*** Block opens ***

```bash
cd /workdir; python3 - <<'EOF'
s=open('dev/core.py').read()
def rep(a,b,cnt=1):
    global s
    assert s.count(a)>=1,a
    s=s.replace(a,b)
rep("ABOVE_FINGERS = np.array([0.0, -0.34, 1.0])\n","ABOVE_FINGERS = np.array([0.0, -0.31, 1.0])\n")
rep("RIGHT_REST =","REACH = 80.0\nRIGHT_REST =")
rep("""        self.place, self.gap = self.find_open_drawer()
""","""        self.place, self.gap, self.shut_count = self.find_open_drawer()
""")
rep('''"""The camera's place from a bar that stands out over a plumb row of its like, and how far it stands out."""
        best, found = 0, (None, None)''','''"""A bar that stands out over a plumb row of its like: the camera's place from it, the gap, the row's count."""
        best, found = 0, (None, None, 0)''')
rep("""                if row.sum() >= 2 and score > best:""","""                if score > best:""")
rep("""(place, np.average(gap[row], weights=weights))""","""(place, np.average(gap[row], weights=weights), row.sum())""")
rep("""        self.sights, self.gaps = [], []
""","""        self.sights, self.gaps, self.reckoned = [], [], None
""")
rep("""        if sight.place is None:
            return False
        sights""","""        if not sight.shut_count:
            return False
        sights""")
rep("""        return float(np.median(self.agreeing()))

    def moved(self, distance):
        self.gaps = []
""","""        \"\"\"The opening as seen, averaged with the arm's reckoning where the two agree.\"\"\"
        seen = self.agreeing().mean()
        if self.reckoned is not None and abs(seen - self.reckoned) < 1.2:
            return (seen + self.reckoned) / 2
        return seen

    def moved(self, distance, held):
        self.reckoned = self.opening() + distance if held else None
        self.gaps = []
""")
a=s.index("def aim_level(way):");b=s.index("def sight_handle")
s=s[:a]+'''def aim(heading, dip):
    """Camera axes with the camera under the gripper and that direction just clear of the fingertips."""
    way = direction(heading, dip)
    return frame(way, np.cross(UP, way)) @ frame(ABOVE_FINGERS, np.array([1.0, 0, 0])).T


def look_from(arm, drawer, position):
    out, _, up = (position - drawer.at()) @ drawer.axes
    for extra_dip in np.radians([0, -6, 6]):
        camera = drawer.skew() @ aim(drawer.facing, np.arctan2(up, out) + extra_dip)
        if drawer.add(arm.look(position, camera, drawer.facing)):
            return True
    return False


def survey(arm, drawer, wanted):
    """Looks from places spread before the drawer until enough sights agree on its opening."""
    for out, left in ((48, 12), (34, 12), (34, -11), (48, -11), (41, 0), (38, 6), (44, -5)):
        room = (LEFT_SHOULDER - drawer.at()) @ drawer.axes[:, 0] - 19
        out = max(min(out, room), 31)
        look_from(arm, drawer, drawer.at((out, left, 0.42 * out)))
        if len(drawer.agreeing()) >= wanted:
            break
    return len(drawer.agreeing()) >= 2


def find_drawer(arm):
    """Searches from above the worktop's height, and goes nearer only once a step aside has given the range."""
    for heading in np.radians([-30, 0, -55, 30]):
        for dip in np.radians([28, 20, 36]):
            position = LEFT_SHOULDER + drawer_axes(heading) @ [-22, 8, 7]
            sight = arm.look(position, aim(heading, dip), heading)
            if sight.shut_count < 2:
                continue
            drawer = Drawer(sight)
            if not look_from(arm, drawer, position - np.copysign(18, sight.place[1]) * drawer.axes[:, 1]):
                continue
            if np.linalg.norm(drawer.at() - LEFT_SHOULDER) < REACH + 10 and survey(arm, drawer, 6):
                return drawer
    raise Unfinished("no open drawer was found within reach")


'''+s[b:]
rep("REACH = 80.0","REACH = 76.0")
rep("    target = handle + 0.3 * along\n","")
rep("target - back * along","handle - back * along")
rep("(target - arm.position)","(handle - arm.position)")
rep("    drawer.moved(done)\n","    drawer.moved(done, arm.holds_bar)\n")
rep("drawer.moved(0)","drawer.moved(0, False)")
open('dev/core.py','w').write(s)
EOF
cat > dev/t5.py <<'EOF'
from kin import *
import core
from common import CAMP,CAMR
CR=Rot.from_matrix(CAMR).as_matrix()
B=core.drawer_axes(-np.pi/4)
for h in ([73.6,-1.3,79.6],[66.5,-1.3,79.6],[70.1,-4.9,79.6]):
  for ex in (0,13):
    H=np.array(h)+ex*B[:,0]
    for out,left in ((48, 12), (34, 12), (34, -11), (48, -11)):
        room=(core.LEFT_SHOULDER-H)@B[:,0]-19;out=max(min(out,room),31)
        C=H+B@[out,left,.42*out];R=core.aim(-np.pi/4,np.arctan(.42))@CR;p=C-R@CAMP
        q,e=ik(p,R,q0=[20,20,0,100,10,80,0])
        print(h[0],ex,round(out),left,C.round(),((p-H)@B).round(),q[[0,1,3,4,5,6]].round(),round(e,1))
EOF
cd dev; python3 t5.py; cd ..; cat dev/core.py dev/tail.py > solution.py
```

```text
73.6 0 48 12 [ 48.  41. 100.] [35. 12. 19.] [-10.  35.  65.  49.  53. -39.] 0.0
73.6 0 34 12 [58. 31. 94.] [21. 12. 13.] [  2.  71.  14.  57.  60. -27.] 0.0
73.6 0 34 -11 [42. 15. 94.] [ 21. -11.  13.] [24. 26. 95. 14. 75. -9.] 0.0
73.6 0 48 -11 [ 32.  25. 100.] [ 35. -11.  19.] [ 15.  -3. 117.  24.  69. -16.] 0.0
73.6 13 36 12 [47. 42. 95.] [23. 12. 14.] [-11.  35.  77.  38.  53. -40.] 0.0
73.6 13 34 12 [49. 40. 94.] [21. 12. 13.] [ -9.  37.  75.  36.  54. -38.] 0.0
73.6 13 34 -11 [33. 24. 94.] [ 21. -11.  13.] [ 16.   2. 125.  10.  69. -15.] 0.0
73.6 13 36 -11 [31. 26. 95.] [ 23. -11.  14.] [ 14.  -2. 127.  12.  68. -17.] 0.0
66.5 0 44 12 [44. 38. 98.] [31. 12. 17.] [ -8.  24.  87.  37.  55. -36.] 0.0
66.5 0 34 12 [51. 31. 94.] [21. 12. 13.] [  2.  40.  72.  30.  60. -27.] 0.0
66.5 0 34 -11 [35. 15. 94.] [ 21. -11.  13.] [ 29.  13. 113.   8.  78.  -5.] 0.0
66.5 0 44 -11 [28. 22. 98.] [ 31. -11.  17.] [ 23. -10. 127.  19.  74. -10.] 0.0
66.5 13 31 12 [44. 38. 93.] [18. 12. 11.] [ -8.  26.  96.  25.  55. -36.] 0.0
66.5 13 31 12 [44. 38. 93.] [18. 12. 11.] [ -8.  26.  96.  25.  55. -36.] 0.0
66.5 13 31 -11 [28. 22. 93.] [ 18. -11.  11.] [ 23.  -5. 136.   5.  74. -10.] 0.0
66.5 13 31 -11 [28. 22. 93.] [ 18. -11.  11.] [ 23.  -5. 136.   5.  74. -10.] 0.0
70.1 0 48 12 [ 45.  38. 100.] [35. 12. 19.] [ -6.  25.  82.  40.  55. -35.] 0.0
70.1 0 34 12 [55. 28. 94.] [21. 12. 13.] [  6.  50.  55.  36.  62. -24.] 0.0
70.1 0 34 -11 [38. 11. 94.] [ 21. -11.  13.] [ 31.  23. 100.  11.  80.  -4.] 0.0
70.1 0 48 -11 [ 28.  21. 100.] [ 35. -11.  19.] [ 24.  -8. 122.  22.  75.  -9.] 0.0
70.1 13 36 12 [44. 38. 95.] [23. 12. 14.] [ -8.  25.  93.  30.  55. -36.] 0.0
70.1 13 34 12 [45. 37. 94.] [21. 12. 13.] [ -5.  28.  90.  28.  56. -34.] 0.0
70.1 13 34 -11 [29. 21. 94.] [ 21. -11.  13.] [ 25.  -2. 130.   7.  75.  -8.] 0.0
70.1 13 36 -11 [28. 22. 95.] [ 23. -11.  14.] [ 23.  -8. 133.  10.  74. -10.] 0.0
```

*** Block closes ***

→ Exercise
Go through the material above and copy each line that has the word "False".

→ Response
            return False
            return False
    return False
rep("drawer.moved(0)","drawer.moved(0, False)")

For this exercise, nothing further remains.